A sagrada semana de trabalho é, assim, preservada de qualquer mancha de protesto subversivo e insurreccional. Os cinco dias de trabalho não são mais interrompidos por paragens de trabalho e greves selvagens. Menos ainda por ocupações de fábricas, assembleias gerais ou conselhos operários.
Foi isso que o deus-capital decidiu, tendo
alcançado os seus objetivos proféticos pela graça do seu domínio sobre as
mentes, obtido através do controle totalitário dos meios de propaganda
educacional e mediática. Portanto, através do condicionamento das mentalidades.
Hoje, o capital molda
as mentes da mesma forma que as suas fábricas fabricam os seus produtos : de maneira
padronizada, uniforme, racionalizada e robótica. Os produtos, assim como os seus
produtores assalariados, obedecem aos mesmos padrões de fabrico. Essas duas
mercadorias intercambiáveis, vendidas no mercado, oferecem aos seus
proprietários a oportunidade de aumentar o valor do seu capital, aumentar a sua
riqueza e perpetuar a sua dominação.
De facto, a fábrica, assim como a empresa
do sector de serviços, esses novos templos da economia moderna, não são mais
profanados por paralisações massivas e prolongadas.

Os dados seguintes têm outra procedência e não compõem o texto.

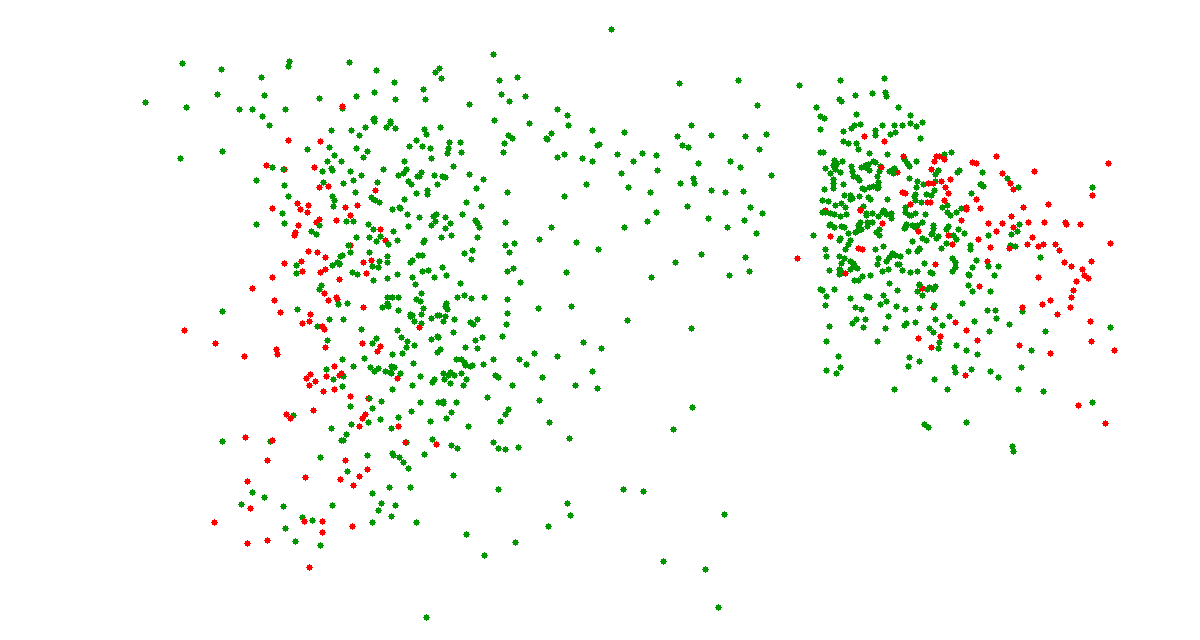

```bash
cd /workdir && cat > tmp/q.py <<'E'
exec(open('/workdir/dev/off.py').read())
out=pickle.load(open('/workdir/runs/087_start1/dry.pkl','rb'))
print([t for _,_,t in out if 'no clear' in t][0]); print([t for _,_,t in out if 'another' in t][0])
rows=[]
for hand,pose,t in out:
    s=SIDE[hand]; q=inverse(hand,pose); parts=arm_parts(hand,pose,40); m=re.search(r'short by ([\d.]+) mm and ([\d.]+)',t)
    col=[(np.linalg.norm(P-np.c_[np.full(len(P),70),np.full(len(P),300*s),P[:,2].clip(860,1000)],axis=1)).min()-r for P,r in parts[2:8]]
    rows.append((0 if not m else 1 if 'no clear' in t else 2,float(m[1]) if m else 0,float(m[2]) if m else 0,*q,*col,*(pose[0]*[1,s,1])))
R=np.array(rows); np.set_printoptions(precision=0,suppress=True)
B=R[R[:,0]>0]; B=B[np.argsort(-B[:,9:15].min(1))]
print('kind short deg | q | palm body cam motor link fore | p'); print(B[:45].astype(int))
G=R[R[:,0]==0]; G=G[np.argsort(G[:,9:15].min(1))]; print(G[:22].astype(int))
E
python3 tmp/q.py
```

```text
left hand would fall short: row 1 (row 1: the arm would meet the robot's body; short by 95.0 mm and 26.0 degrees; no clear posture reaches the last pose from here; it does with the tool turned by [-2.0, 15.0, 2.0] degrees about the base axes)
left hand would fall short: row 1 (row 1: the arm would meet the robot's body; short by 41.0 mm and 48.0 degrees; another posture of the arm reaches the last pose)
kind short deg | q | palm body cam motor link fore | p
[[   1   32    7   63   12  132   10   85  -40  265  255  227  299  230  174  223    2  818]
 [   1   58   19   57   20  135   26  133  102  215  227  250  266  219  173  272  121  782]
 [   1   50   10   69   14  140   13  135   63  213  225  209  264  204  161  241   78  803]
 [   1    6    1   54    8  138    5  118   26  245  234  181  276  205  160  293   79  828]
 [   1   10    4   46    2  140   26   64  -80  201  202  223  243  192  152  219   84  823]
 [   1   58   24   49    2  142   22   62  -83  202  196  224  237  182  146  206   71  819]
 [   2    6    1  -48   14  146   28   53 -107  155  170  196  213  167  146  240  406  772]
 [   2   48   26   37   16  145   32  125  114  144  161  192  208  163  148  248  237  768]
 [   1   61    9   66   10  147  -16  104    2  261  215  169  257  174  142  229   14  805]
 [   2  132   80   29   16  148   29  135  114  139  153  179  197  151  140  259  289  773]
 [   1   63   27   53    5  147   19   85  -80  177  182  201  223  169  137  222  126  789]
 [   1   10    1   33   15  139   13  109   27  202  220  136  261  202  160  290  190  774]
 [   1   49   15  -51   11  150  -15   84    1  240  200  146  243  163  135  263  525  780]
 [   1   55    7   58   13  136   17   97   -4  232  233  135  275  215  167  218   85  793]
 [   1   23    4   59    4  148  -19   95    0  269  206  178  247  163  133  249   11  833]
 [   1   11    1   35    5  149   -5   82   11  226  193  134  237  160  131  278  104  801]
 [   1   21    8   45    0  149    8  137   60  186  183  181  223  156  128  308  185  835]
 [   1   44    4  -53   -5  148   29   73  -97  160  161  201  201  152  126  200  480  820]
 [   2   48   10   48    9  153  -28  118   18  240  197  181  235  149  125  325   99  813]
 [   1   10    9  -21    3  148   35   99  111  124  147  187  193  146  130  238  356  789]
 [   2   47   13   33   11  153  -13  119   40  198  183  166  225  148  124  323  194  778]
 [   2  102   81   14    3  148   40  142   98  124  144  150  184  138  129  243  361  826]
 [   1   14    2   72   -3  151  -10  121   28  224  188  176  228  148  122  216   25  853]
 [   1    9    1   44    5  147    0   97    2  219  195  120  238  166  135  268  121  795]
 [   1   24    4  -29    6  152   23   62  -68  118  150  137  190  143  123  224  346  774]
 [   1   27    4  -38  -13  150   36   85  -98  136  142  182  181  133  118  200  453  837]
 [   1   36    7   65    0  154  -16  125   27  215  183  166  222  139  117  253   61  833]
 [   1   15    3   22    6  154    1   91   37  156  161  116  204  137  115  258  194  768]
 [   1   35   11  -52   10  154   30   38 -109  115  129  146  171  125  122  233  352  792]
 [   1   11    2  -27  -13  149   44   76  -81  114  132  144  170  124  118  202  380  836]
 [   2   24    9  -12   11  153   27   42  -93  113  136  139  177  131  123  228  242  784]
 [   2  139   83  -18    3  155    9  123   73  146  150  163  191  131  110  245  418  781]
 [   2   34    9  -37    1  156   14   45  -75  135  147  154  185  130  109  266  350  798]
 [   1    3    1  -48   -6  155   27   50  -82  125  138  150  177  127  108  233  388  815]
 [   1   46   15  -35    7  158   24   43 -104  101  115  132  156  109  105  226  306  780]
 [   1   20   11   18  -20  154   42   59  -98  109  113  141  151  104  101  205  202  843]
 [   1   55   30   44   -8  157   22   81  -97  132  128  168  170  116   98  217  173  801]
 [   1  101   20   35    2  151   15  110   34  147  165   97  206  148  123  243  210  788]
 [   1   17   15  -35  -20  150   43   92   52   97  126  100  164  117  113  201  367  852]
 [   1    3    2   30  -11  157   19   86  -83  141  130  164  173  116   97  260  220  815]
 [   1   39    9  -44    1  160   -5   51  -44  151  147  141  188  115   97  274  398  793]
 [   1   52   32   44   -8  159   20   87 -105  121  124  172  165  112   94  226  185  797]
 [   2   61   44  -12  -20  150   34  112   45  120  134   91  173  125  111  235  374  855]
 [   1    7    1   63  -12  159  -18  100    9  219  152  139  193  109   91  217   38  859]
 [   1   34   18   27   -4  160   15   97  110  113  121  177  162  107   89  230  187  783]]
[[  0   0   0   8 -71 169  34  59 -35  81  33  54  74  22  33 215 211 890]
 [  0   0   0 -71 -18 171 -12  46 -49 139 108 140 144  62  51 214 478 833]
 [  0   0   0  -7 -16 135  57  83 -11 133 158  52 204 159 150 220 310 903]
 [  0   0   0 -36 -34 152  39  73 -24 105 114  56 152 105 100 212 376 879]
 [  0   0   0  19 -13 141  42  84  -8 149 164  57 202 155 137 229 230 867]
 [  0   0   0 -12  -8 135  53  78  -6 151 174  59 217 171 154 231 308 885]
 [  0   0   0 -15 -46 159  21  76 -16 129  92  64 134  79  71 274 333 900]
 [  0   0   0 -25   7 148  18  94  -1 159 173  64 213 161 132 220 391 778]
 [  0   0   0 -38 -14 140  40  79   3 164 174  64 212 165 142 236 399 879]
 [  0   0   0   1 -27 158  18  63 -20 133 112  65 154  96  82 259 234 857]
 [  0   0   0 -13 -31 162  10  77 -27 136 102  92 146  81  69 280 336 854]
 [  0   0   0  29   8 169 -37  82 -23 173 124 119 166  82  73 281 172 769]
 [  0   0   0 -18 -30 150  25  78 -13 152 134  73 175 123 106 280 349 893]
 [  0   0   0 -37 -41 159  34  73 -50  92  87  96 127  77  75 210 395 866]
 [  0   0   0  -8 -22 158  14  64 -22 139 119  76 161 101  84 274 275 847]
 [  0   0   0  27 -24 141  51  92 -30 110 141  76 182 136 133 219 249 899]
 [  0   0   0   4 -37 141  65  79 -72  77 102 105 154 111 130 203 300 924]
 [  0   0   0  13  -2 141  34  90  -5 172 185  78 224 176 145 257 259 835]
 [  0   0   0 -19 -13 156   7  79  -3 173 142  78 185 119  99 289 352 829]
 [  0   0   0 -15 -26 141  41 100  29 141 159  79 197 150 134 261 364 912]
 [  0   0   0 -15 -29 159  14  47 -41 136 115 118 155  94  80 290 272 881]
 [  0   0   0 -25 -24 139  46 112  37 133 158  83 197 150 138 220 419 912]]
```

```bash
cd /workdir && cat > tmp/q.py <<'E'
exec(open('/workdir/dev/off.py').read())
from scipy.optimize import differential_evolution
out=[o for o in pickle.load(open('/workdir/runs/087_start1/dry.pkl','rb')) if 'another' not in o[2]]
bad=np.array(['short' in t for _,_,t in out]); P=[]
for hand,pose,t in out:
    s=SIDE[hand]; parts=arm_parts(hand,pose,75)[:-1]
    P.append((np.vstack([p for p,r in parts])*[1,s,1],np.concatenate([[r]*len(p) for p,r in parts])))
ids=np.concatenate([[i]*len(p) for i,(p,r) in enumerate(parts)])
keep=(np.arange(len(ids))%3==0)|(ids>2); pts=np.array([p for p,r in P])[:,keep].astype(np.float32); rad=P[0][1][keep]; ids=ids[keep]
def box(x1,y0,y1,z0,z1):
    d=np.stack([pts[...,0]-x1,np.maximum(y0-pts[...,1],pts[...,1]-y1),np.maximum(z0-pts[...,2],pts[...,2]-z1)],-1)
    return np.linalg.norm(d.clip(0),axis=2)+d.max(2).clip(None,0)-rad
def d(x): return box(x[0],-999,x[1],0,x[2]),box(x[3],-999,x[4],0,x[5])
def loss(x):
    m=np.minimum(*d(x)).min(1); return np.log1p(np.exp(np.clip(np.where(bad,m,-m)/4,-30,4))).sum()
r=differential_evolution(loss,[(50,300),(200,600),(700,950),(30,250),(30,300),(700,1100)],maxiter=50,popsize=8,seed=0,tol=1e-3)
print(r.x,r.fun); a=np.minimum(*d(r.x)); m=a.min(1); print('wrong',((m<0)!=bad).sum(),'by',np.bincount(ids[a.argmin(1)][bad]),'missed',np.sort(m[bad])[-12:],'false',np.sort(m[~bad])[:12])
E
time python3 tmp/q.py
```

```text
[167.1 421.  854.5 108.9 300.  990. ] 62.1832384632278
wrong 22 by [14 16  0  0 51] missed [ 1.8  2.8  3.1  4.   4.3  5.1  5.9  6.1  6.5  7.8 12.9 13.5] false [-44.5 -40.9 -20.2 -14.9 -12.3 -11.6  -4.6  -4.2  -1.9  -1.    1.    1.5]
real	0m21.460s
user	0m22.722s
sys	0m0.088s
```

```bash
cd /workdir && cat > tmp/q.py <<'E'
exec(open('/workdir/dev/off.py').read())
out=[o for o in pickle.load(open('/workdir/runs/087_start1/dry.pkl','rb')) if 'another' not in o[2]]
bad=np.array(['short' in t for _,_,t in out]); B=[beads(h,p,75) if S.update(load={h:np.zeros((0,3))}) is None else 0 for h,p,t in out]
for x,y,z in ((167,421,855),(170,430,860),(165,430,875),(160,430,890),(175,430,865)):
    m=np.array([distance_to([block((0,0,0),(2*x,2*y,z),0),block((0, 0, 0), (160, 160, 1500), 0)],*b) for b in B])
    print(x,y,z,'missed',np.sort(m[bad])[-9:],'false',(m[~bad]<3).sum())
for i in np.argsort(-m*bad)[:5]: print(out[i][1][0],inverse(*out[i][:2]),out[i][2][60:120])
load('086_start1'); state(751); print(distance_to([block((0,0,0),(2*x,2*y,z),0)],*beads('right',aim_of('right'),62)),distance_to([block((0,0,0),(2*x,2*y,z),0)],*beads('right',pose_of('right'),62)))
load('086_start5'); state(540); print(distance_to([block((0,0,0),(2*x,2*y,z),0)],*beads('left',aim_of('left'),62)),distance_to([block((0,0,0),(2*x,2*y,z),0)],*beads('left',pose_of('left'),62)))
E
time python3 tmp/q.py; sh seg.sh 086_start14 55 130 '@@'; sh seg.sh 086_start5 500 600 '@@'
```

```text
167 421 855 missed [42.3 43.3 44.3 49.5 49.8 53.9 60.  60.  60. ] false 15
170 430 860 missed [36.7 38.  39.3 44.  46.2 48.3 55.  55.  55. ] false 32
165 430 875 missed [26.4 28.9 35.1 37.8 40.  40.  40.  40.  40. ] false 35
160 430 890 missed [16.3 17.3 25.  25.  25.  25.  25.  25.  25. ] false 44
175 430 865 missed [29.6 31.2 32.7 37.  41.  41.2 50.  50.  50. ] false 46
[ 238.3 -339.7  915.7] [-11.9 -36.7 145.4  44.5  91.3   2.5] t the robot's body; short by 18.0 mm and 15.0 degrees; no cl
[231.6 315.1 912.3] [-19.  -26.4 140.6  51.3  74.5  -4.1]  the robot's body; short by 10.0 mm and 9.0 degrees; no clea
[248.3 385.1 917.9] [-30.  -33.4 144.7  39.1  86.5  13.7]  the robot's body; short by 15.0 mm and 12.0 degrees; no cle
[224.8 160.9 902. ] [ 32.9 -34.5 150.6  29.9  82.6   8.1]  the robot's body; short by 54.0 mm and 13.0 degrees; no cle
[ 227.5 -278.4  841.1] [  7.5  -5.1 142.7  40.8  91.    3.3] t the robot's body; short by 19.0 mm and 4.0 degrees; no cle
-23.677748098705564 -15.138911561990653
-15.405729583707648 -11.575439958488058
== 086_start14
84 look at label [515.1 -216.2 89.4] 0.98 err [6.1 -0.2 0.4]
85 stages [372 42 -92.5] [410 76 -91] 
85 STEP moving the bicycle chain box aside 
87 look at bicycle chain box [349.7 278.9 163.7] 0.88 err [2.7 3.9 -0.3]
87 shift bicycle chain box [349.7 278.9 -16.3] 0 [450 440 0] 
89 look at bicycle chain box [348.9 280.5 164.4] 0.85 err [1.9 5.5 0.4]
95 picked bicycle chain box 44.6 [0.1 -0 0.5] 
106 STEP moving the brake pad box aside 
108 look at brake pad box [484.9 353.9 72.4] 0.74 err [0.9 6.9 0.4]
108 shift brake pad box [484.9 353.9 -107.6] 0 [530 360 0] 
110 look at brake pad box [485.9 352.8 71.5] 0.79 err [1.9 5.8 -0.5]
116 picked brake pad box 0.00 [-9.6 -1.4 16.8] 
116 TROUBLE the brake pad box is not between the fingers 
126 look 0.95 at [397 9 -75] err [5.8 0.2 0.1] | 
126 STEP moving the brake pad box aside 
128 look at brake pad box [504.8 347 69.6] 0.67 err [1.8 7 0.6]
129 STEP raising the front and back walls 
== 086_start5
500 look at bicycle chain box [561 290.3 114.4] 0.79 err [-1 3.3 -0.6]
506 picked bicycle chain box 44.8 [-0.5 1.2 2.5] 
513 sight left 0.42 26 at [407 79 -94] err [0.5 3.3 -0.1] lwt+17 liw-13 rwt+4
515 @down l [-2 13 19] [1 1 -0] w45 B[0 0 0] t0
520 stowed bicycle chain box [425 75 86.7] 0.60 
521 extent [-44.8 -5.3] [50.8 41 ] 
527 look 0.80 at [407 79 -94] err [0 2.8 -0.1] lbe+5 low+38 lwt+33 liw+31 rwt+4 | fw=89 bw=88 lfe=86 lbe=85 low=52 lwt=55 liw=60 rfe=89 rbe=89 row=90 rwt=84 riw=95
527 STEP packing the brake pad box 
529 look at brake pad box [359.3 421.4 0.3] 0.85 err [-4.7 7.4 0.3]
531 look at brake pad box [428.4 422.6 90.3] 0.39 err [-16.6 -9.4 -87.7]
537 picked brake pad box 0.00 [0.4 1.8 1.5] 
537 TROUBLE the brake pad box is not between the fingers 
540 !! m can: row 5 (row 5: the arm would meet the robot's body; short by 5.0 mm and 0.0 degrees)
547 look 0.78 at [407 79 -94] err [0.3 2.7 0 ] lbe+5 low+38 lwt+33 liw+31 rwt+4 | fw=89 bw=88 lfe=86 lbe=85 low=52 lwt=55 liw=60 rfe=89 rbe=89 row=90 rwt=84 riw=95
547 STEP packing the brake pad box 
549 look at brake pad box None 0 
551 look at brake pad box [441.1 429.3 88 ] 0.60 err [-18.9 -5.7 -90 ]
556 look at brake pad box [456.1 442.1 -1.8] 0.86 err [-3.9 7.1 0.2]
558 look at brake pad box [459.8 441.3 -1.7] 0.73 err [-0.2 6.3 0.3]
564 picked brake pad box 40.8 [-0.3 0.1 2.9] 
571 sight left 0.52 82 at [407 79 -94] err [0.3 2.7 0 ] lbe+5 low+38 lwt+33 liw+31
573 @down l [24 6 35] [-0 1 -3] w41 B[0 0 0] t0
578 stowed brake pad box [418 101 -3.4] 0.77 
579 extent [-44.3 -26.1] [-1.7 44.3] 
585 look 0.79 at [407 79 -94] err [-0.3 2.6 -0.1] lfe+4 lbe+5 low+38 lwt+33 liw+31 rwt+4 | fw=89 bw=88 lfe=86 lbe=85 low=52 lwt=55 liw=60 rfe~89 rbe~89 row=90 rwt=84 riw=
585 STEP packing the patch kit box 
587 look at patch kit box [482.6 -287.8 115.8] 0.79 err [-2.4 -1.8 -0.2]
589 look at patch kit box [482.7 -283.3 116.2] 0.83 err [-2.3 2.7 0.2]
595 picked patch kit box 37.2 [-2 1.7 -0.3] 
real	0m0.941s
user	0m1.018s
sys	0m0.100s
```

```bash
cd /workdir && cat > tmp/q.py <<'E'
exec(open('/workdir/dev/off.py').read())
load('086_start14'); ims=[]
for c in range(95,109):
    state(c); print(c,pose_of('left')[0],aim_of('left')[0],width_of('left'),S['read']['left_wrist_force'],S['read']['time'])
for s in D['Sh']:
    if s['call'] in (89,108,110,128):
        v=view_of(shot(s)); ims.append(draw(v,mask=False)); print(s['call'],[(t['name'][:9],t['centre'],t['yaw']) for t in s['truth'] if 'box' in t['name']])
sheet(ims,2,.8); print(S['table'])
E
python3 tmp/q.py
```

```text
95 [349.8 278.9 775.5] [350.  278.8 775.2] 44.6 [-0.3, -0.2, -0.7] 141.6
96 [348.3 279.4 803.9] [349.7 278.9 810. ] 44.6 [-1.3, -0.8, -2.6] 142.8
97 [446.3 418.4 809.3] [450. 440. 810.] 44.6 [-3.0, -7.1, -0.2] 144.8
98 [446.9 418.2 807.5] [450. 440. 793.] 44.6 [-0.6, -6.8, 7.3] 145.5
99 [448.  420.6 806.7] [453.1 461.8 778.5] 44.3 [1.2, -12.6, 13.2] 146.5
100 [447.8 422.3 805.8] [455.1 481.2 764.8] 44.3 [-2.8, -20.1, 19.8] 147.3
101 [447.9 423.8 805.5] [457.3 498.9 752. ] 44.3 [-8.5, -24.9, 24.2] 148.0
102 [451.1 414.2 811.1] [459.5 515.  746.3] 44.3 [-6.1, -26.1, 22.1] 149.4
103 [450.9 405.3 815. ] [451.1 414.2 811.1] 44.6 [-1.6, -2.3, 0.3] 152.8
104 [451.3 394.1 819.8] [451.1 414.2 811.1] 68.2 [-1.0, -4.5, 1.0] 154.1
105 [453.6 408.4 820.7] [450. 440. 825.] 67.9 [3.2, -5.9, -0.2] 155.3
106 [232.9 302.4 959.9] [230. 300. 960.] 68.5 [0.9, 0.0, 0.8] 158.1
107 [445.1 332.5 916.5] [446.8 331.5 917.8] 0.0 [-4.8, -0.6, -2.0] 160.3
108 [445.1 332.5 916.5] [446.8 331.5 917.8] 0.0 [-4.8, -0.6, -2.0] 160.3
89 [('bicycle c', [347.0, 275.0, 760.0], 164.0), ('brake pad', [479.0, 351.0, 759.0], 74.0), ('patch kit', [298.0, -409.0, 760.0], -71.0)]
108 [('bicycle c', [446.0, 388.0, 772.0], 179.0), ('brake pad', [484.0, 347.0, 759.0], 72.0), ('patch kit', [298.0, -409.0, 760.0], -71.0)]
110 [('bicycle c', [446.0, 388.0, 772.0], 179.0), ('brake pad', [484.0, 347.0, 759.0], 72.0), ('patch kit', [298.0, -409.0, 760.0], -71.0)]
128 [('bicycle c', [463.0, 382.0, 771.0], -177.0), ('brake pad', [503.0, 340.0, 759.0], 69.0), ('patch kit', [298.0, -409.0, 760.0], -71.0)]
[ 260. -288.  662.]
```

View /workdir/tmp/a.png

Não estão mais sujeitos a
greves improvisadas, ocupações improvisadas ou paralisações prematuras de actividade.
Muito menos a qualquer tentativa de apropriação colectiva pelos seus
verdadeiros produtores, a fim de direccionar as suas actividades produtivas
para atender às necessidades sociais essenciais e não para o lucro.
Inexoravelmente,
a lei do valor continua a reger o funcionamento das empresas. O capital
controla a sua produção, monopoliza as suas propriedades e apropria-se dos seus
lucros.
No Ocidente, especialmente na França, onde
o espírito religioso foi banido do espaço público pela burguesia para ser
judiciosamente integrado no âmbito das suas empresas, ao observar a atitude de
prostração e servilismo do pessoal, os escravos assalariados integraram tão bem
as leis divinas do capital que sentem um medo fóbico de as infringir, um medo
sacrílego de as queimar, um terror místico de as abolir.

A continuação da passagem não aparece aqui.